Pietro Maria Bardi (La Spezia, February 21, 1900 - São Paulo, October 1, 1999) was an Italian writer, curator and collector, mostly known for being the Founding Director of the São Paulo Museum of Art in Brazil.

Bardi started his career in the 1920s as a journalist, writing about art and architecture for newspapers like Gazzetta di Genova and Corriere della Sera. Between 1926 and 1930, Bardi's focus shifted "from journalism to the art market." In 1928 he opened the Galleria Bardi in Milan, which exhibited many artists of the Scuola Romana. Two years later he moved to Rome and opened the Galleria di Roma, where the Second Exhibition of Rationalist Architecture was held in 1931. "Throughout the 1930s, Bardi argued for the alliance of Rationalist architecture and fascist politics in the pages of Milan newspaper L'Ambrosiano, in the architecture journal Quadrante ... and in the Rome newspaper Meridiano."

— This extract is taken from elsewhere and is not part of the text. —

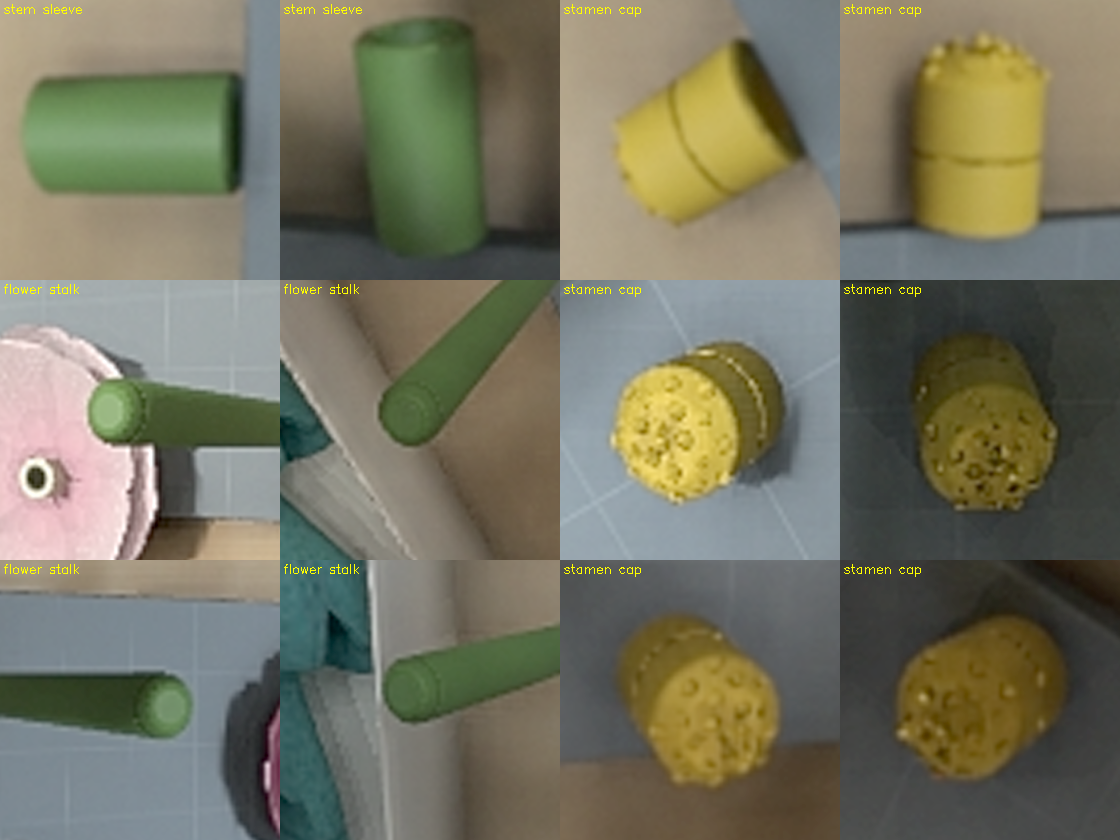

Bardi visited Brazil for the first time in 1933 and permanently relocated in São Paulo in 1946 with his wife, architect Lina Bo Bardi. In 1947 he co-founded with Assis Chateaubriand the São Paulo Museum of Art, which he directed until 1996, stirring the Brazilian artistic community with his ideas about popularizing museums by making both modern and classical art more accessible. Hand-in-hand with this idea, he and his wife, Lina Bo Bardi, developed the concept of an open, wide exhibition space where paintings were fixed to acrylic pedestals, thus making the whole space visible at once and the works seemingly suspended in space. The substitution of traditional walls for the acrylic pedestals became a big point of debate.

He died in São Paulo in 1999, four months before his 100th birthday.